La perte de 16,4 milliards de francs CFA par la Banque des Etats d’Afrique centrale (BEAC) suite à des placements à risques décidés par le gouverneur Philibert Andzembé a mis en lumière les conflits internes qui ébranlent la stabilité de l’institution bancaire sous-régionale. La répartition des postes directeurs entre les pays membres ayant précédé la découverte par la Guinée Equatoriale de ses importantes réserves pétrolières, Malabo, aujourd’hui contributeur majoritaire de la banque, réclamerait une meilleure représentation à la tête de l’institution financière.
 
 
 Le President de Guinee Equatorial Obiang Ngoma
 
Alors que la Banque des Etats d’Afrique centrale (BEAC) s’apprête à annoncer des profits historiques pour l’exercice 2008, à l’heure où les grandes institutions bancaires et financières courbent l’échine face à la crise, des dissensions internes ont été remises au goût du jour par la récente perte de 16,4 milliards de francs CFA suite à des placements à risques.
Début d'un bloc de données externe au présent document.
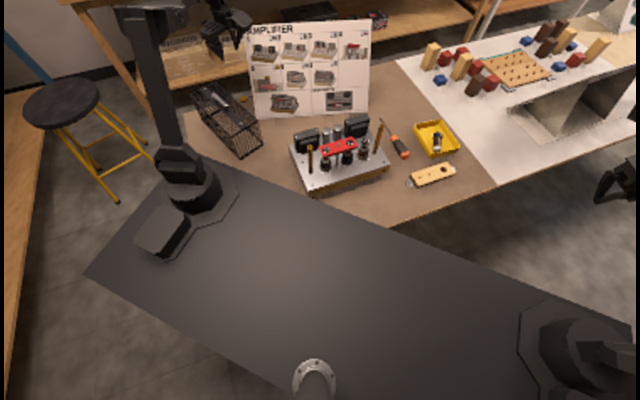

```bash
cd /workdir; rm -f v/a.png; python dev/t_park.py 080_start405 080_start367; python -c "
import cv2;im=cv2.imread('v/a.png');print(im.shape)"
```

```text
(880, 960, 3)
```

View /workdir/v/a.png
La BEAC a en effet engrangé plus de 250 milliards de francs CFA de bénéfices dans des placements qui, déduction faite de toutes les charges, dépasseront encore les 100 milliards de francs CFA, alimentés par les revenus pétroliers de la Guinée Equatoriale, du Gabon, du Congo, du Tchad et de ce qu’il reste d’or noir au Cameroun.

Mais pour la première fois depuis sa création, la BEAC fait face à une perte de 16,4 milliards de francs CFA, résultat malheureux d’un placement de 328 milliards de francs CFA réalisé auprès de la Société générale à la fin de l’exercice 2007.
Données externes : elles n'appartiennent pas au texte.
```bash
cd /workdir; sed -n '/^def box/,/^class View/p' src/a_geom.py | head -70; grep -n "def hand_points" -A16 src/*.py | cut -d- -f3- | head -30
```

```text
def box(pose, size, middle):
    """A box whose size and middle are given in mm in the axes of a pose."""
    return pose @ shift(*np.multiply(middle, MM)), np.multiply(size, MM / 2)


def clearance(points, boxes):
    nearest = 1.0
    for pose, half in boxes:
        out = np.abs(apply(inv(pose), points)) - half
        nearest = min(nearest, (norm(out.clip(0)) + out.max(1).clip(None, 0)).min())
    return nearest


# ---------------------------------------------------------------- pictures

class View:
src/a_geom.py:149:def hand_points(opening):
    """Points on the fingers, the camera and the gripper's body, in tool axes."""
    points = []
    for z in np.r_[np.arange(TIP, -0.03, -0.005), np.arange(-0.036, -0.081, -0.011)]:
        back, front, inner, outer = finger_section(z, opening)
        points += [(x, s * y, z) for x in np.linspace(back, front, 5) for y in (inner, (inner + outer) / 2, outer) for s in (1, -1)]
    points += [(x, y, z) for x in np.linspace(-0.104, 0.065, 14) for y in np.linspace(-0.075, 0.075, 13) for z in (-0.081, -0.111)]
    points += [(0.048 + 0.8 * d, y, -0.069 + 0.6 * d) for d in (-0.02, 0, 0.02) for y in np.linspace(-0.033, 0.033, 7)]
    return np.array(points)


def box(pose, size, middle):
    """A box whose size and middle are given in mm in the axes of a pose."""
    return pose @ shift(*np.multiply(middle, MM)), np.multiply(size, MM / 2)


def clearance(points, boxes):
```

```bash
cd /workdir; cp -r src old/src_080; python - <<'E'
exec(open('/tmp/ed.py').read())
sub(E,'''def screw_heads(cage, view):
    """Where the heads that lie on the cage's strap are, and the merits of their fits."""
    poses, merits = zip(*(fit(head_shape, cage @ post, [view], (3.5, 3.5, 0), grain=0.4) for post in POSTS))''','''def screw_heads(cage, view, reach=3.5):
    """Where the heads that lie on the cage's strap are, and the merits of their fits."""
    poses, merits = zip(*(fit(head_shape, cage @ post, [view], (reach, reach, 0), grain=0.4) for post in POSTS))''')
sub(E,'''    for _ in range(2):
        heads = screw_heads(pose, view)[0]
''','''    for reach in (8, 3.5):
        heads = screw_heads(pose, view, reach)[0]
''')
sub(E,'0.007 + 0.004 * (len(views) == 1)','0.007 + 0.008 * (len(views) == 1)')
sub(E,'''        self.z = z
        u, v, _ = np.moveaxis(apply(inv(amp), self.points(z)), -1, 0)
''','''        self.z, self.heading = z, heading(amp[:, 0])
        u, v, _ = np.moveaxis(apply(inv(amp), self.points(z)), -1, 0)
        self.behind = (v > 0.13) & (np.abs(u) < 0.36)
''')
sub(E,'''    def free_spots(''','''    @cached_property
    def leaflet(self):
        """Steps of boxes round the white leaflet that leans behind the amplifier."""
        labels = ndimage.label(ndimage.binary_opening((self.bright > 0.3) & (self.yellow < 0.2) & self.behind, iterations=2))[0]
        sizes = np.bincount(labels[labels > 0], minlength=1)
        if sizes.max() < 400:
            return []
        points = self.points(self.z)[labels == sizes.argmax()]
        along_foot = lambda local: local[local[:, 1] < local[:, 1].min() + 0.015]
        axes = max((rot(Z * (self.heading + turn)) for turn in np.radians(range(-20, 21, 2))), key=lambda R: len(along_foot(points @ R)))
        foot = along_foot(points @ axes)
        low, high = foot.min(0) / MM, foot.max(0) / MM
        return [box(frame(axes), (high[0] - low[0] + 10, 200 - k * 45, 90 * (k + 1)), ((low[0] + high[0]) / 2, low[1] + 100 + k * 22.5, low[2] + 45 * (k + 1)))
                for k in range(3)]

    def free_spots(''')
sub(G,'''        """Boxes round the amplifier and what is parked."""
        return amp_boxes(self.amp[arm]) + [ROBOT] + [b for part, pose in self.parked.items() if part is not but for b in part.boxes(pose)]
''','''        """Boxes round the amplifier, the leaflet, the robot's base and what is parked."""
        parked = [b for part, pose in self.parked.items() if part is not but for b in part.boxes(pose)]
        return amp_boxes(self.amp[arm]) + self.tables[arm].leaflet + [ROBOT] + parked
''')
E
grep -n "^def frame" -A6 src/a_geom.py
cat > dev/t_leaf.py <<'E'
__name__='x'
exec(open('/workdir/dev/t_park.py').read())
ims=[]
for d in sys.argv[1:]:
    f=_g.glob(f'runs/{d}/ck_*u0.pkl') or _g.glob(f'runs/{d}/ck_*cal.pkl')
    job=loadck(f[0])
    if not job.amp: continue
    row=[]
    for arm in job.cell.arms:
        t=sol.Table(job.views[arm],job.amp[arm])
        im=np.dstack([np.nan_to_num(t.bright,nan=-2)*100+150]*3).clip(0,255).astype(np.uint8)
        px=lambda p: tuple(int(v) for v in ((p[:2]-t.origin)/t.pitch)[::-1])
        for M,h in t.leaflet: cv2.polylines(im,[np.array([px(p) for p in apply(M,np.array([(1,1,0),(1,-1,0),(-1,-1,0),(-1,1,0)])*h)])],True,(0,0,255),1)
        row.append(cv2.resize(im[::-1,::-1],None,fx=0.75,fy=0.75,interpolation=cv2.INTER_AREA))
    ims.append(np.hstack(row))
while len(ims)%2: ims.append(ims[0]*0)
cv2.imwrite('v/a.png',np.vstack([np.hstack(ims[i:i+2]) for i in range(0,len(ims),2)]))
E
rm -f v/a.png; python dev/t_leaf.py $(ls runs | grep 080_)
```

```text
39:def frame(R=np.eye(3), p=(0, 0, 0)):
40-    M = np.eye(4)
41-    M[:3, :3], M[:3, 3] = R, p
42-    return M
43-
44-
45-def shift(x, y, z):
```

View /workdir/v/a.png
Alors que l’article 11 des statuts de la BEAC lui interdit d’investir dans des actions, le placement de la Société générale comprenait 80 % d’obligations en bons du Trésor mais aussi 20 % d’actions, dont ces fameux produits dérivés, ces mélanges de titres explosifs qui ont fait sauter le système financier mondial.
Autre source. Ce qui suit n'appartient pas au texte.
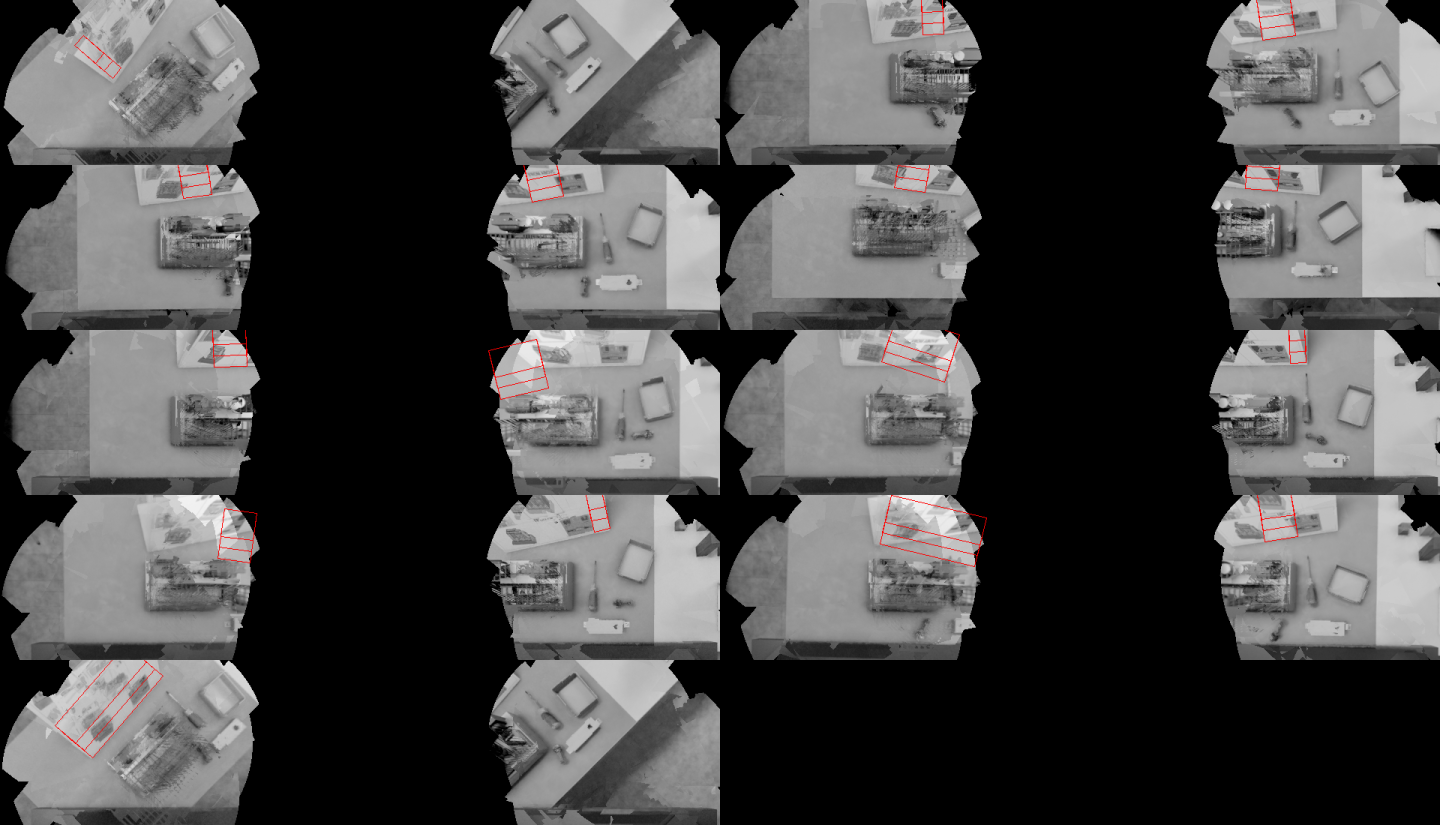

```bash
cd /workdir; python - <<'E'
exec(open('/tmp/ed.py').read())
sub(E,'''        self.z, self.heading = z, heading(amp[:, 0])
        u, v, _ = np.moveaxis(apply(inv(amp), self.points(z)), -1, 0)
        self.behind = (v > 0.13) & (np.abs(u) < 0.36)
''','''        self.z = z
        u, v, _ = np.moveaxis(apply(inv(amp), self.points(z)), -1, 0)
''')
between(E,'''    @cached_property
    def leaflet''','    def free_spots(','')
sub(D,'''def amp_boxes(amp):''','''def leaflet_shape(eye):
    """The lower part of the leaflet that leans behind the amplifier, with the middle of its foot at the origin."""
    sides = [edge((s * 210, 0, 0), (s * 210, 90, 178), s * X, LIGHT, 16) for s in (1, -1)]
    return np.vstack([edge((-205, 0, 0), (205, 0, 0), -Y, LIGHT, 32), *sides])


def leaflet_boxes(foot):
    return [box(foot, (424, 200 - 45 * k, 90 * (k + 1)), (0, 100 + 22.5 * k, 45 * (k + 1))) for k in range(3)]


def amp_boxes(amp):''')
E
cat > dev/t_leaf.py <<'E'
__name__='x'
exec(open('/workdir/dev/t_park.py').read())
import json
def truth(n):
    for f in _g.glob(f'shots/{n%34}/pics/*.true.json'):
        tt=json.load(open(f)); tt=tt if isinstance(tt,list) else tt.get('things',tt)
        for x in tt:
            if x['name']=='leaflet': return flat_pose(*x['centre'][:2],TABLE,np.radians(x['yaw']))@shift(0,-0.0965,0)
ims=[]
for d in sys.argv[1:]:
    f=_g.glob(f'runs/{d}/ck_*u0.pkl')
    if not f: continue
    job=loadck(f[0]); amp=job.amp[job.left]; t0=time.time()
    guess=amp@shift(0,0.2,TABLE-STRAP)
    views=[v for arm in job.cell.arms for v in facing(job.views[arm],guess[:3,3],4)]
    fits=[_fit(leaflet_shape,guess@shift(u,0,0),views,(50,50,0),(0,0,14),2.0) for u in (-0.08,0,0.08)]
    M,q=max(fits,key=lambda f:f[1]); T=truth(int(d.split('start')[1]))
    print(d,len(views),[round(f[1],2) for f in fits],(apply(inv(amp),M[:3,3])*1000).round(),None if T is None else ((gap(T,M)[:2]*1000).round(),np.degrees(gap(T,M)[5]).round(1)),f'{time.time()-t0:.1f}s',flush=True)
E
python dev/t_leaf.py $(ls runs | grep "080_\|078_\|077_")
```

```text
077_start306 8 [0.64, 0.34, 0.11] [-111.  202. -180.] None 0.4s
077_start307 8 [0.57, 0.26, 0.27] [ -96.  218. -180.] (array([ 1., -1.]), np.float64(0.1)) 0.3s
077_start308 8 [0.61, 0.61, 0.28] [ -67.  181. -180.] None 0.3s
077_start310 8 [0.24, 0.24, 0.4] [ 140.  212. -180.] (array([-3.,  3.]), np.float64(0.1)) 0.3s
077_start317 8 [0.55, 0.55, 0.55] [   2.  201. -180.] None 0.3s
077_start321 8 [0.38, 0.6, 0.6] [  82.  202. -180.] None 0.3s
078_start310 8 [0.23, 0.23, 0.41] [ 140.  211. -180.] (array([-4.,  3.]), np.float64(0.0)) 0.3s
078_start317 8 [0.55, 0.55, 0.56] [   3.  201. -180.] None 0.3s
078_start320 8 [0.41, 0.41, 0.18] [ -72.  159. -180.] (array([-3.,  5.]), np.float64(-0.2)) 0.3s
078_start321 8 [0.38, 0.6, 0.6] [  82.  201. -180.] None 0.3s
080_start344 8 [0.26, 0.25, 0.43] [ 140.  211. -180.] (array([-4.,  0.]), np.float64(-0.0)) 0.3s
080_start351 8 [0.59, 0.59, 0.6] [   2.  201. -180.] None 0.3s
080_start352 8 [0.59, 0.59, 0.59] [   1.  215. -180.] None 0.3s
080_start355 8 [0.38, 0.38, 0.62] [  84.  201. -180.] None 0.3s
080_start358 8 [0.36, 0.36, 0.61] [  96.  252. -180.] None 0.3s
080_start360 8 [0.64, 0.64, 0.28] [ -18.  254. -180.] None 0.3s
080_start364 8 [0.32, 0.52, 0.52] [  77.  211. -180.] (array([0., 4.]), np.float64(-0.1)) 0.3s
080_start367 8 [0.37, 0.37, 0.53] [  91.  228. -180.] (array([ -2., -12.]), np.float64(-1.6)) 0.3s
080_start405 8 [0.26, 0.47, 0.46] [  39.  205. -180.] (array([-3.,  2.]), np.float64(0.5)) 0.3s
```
En mars 2008, la banque décide de se débarrasser de cette bombe à retardement, malgré les lourdes pénalités, et quand elle y consent le 28 décembre 2008, la crise financière a déjà frappé, carbonisant 5 % du placement.

C’est cette affaire qui ébranlera la plus haute personnalité de la banque, le gouverneur Philibert Andzembé, un gabonais en poste depuis juillet 2007, accusé d’avoir autorisé seul ce placement hasardeux.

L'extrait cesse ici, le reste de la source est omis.